Ichabod let his chin fall to his chest and didn't speak for a moment. "I was delighted, of course, to learn that my sister had had such a full life. The records showed that Arthur and Delilah Ipswich lived into their 70s and generated four children, fourteen grandchildren and even saw two great-grandchildren born before they passed."

"But..."

"However," Ichabod continued after Abbie's nudge, "My parents..." He took a breath. "Apparently I predeceased them, but not by much. They passed when Delilah was only twenty – within less than two years of my own recorded death. My father first and then my mother several months later. I cannot..." He paused, clearly choked up, and Abbie left him a moment of silence to recover. "I cannot but wonder if the news of my betrayal to the crown married to the notification of my death in battle might not have brought about their end prematurely."

"Crane!" Abbie gaped, unbelieving, "You were not responsible for their deaths!"

"You cannot know that!"

Abbie turned off the ignition. The sound of the rain, now gentling, still pattered on the windshield in the quiet forest.

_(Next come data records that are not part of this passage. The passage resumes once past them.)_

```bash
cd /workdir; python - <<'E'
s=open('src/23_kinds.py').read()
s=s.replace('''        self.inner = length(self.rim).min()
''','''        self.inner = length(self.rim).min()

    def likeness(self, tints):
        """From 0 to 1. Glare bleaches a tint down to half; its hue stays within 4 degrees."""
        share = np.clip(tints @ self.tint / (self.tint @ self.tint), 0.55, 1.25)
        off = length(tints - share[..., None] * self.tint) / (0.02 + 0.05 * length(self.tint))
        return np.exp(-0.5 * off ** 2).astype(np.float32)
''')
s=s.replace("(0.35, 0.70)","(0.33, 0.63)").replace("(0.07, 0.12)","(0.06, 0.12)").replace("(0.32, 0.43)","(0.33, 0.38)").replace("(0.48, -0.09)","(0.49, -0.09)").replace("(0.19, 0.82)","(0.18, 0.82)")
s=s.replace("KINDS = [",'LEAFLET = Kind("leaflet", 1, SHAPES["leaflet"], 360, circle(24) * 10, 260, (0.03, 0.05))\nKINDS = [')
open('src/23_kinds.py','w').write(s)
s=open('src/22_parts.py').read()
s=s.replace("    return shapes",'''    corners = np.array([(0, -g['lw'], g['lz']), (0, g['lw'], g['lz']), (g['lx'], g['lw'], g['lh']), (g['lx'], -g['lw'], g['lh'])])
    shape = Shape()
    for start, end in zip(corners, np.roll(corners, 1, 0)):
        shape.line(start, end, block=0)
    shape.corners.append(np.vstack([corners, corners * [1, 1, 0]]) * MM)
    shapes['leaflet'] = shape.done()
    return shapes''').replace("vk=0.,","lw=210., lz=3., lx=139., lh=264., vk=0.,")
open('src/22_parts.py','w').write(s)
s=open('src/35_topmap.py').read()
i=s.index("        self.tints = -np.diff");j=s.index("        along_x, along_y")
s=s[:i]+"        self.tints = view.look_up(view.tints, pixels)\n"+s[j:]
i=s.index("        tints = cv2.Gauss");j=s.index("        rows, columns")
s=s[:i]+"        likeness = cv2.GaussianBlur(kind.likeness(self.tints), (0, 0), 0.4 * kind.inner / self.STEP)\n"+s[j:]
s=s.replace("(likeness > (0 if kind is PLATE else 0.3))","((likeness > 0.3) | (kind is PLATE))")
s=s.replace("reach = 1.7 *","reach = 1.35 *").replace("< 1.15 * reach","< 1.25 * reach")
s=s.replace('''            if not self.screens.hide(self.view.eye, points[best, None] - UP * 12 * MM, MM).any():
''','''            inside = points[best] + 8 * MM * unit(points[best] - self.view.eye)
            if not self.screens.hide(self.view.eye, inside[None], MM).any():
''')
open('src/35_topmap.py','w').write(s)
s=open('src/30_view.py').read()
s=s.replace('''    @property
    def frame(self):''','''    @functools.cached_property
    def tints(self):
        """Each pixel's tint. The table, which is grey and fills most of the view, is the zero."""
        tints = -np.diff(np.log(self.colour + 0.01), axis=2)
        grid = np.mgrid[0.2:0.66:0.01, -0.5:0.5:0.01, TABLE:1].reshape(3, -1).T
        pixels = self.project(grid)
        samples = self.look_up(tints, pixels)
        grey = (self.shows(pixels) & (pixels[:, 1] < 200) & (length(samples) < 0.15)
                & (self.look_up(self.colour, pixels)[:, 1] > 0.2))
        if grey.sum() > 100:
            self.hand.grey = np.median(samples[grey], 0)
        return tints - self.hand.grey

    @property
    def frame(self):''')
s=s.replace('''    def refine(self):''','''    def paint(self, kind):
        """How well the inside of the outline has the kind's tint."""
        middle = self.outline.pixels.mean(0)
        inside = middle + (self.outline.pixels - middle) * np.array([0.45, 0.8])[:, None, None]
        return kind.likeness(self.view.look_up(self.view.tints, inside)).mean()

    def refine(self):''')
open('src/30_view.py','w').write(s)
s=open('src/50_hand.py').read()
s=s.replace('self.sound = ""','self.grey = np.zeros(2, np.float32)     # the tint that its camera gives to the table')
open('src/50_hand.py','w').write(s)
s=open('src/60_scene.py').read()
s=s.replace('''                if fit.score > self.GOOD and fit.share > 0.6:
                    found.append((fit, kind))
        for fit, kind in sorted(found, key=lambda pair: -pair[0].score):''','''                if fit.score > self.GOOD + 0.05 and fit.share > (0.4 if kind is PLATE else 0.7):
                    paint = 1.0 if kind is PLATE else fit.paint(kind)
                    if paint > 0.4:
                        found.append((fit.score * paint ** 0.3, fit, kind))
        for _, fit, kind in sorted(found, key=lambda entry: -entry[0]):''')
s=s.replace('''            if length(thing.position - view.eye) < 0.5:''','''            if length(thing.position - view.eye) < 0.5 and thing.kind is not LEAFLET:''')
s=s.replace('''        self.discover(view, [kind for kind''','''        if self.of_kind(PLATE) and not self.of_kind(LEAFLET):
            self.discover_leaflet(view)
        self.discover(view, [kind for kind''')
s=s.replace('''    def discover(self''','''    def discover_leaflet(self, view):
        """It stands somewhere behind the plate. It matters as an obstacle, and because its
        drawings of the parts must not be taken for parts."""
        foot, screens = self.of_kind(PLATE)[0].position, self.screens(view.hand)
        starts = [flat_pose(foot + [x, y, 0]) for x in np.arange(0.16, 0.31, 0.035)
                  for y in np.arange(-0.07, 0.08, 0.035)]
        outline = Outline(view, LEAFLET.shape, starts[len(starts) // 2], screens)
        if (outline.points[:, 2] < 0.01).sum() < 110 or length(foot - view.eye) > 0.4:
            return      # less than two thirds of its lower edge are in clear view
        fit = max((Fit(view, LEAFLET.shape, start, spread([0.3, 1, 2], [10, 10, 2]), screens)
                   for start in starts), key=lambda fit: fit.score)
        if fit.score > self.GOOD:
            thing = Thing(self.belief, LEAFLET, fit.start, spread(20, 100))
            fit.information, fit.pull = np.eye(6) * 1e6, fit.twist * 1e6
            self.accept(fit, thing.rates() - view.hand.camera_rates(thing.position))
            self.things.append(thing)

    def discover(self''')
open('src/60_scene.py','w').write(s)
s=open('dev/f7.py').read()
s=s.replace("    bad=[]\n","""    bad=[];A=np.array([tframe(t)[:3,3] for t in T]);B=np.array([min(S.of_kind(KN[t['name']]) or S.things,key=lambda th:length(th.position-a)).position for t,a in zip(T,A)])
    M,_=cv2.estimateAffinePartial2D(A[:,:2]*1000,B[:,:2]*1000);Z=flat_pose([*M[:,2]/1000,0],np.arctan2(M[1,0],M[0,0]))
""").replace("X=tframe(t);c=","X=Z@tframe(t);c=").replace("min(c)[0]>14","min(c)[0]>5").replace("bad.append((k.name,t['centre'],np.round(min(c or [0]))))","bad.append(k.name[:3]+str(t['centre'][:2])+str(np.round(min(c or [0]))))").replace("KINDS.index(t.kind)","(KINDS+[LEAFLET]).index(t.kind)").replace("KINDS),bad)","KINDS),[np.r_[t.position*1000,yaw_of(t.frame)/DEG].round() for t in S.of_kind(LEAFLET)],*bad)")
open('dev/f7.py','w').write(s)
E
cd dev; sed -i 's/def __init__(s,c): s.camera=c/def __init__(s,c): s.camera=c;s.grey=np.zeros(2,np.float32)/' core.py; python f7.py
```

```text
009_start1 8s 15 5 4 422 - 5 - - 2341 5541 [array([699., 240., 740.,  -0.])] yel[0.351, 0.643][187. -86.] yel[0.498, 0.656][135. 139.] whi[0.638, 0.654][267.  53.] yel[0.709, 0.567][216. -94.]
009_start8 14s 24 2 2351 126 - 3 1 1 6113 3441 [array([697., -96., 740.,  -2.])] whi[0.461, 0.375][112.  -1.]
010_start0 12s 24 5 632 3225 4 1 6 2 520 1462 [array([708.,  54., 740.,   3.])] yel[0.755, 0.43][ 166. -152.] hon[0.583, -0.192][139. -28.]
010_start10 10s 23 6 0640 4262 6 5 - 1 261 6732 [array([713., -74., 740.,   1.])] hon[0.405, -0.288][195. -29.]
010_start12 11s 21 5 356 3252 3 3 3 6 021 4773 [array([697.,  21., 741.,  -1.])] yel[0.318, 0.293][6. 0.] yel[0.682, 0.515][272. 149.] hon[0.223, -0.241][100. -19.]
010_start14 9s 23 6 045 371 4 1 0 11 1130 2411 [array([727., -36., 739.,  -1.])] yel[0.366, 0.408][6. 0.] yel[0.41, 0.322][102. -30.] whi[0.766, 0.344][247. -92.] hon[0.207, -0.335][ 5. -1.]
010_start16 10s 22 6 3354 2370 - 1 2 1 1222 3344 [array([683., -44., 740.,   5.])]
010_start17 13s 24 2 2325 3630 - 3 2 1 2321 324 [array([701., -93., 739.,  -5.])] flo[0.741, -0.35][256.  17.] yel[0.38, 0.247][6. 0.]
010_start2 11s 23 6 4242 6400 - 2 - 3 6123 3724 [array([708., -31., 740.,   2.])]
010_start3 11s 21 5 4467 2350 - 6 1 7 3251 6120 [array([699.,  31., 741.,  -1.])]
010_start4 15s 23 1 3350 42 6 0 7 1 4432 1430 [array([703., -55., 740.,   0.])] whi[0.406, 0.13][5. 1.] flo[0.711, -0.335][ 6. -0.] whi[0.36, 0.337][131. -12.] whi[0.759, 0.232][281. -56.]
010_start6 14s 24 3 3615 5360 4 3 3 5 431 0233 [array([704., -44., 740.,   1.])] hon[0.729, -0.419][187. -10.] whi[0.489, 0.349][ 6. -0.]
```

"I can..." she hesitated briefly, "because I already had Jenny research your family."

"You what?" The look of alarm on Ichabod's face was disturbing. "Why would you not tell me if you had news of my kin?"

"Because of this!" Abbie fired back. "Because I knew you'd blame yourself for your parents dying young even if it wasn't your fault."

"It was! It had to have been!"

"Crane, listen to me! It was typhus that took your parents, not anything you did!"

Ichabod came to an abrupt halt, all the fire leaving him at once. "Typhus?"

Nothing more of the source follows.